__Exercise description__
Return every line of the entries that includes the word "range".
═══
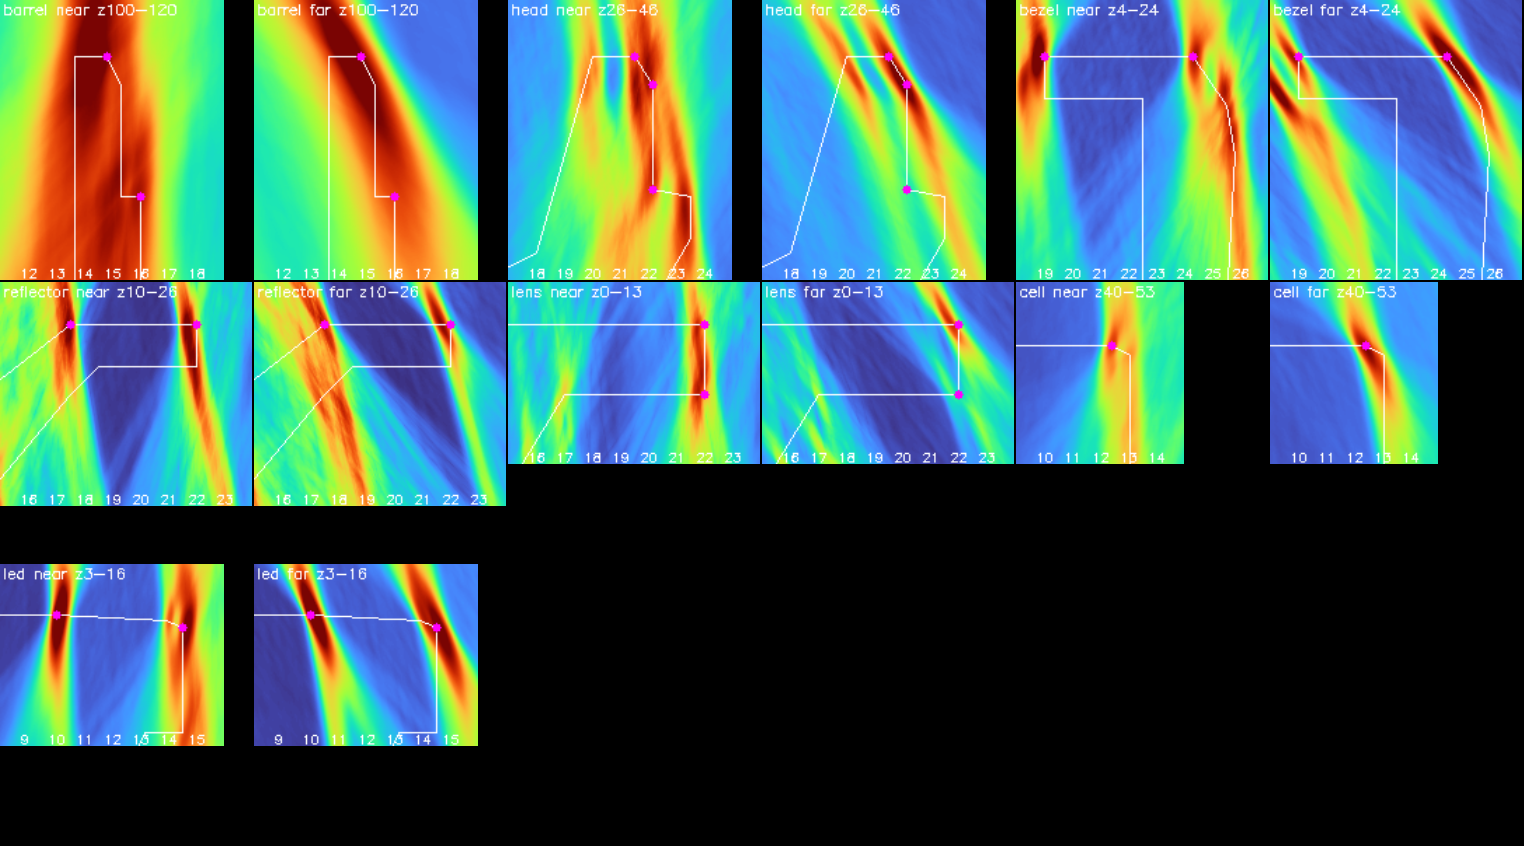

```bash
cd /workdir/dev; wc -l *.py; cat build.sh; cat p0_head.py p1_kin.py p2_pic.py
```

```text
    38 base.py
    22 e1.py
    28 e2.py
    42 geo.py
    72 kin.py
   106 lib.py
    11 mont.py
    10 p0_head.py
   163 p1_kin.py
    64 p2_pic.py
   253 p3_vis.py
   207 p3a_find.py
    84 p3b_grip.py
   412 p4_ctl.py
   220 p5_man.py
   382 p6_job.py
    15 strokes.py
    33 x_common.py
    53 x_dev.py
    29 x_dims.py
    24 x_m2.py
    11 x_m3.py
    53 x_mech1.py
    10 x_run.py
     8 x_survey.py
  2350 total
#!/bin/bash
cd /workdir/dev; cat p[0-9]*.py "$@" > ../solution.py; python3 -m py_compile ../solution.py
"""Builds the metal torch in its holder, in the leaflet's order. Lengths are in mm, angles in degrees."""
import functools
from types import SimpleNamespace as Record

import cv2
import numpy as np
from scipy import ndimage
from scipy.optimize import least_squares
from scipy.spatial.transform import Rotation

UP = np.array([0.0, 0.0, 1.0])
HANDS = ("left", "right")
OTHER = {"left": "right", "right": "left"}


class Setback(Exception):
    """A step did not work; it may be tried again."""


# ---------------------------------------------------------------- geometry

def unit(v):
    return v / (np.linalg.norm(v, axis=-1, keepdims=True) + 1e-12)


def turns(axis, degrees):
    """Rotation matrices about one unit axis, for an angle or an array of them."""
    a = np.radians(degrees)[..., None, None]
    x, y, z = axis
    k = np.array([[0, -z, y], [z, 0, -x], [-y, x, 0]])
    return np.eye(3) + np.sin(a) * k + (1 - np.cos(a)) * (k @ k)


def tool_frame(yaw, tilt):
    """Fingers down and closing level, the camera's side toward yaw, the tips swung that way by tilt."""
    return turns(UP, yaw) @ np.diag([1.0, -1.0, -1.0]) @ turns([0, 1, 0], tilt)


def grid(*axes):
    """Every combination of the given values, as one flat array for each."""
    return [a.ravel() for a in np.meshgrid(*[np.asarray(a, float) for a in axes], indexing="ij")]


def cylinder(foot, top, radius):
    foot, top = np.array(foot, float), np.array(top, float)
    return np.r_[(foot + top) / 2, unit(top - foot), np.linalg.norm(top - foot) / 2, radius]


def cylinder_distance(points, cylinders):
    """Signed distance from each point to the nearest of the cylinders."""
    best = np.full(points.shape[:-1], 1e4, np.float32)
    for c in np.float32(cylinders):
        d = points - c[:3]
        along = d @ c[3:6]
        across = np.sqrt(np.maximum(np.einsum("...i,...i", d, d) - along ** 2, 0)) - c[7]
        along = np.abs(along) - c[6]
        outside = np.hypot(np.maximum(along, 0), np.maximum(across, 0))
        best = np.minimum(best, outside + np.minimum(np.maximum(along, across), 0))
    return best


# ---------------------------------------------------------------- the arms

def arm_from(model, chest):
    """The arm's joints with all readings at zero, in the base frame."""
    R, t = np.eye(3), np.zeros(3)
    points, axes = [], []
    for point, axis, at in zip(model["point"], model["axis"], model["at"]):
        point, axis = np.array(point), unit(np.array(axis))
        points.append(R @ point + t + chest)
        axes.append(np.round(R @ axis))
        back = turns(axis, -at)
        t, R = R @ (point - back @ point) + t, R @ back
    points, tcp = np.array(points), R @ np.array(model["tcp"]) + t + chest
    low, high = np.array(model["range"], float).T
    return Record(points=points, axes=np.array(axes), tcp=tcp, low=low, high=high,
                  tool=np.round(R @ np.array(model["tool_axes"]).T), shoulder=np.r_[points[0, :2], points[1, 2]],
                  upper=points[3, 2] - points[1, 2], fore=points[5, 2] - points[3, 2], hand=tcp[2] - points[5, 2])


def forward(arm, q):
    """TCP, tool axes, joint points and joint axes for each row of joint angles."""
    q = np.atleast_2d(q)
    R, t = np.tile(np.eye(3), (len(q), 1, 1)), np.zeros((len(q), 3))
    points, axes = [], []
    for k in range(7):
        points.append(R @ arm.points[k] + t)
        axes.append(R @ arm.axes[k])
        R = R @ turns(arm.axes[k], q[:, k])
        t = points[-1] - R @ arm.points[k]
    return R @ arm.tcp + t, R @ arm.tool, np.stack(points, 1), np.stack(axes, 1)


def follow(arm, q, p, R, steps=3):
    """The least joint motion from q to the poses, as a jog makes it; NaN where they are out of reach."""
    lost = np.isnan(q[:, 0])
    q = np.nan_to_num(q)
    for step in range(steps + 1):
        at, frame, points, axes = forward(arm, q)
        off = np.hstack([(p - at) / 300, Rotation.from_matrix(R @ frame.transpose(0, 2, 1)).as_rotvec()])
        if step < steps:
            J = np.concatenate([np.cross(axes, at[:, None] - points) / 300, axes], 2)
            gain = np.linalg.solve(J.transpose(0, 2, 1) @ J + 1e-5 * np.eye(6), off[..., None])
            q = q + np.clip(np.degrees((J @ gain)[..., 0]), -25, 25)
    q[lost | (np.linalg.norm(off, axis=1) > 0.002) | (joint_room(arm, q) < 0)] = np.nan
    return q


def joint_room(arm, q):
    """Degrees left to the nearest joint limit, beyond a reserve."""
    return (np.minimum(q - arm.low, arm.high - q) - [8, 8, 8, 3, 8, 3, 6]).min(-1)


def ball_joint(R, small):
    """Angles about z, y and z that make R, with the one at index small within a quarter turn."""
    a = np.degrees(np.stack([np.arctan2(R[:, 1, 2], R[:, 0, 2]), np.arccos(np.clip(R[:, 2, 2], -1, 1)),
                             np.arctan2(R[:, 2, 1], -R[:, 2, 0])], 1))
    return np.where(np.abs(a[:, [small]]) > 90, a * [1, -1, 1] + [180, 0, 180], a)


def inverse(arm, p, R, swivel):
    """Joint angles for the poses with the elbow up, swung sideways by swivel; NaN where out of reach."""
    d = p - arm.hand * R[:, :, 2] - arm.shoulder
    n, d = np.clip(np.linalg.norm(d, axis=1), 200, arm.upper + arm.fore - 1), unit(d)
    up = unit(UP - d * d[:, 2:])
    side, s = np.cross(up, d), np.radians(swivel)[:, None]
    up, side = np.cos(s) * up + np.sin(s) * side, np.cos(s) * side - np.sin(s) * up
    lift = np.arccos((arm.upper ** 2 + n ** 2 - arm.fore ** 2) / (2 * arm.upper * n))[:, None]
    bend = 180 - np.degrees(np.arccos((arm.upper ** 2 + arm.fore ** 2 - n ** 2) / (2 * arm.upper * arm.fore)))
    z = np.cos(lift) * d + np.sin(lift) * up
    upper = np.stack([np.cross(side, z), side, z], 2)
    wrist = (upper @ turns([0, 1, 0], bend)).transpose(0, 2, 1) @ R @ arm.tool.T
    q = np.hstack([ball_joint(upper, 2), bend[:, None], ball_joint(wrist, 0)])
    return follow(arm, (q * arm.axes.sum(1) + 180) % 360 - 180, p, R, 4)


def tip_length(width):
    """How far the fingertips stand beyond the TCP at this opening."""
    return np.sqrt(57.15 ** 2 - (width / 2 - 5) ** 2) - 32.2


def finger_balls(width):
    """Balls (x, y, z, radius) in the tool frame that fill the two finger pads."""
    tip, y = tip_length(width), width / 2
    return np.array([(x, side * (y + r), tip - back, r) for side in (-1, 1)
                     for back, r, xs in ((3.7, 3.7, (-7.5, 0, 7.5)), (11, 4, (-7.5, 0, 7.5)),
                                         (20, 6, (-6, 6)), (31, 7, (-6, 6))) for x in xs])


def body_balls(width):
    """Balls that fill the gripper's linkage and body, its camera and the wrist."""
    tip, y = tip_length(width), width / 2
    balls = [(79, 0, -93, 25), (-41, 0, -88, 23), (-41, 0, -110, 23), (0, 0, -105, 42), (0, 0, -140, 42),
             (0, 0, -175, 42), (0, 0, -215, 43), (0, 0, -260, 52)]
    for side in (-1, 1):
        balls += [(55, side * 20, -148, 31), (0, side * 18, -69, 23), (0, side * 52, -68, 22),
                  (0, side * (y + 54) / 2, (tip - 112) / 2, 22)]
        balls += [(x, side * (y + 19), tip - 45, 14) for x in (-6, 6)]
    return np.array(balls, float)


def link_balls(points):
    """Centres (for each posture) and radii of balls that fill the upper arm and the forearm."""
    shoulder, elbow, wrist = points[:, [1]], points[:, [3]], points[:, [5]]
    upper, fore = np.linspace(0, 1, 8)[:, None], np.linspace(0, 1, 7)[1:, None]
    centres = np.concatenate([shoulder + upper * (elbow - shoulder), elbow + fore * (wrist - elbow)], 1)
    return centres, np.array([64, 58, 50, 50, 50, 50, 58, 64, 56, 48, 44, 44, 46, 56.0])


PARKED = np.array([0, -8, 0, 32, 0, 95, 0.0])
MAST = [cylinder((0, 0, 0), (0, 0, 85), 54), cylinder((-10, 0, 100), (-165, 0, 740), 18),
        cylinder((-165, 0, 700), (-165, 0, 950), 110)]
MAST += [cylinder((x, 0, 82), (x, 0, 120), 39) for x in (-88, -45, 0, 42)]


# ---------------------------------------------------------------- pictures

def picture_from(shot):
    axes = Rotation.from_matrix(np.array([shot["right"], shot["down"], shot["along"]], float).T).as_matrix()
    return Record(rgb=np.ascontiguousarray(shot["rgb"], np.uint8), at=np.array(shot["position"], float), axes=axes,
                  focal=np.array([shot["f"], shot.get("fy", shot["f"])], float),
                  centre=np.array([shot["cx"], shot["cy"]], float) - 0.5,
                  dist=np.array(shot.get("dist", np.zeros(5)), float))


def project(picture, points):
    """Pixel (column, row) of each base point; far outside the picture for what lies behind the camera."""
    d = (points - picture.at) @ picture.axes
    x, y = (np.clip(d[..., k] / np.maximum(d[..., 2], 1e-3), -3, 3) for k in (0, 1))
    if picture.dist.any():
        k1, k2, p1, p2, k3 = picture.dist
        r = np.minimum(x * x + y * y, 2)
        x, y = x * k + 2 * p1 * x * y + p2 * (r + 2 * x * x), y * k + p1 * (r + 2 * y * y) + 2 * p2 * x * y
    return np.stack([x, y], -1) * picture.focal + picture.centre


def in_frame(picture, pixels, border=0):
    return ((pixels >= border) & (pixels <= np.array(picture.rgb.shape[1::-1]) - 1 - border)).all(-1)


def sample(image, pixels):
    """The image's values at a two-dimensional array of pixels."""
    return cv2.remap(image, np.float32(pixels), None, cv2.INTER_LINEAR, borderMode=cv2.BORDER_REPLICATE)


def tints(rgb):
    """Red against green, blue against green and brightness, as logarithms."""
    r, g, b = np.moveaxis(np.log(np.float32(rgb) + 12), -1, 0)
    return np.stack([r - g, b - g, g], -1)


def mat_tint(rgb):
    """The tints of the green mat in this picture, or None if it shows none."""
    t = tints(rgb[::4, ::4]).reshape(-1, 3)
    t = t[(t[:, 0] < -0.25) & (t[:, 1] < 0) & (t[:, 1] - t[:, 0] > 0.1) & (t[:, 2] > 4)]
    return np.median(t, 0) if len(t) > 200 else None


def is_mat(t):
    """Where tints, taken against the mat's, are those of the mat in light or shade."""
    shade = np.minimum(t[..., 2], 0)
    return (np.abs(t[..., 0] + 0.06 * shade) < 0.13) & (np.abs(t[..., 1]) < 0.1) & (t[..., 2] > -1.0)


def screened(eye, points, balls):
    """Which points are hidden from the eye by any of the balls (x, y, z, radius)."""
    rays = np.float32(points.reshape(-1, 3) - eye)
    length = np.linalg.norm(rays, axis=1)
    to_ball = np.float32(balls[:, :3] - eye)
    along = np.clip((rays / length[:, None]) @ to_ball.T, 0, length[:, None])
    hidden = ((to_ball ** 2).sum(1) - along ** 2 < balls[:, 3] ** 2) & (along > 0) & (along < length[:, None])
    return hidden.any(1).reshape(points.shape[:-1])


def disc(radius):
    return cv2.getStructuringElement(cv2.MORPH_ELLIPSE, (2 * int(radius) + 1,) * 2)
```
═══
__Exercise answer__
    low, high = np.array(model["range"], float).T
    for k in range(7):
    for step in range(steps + 1):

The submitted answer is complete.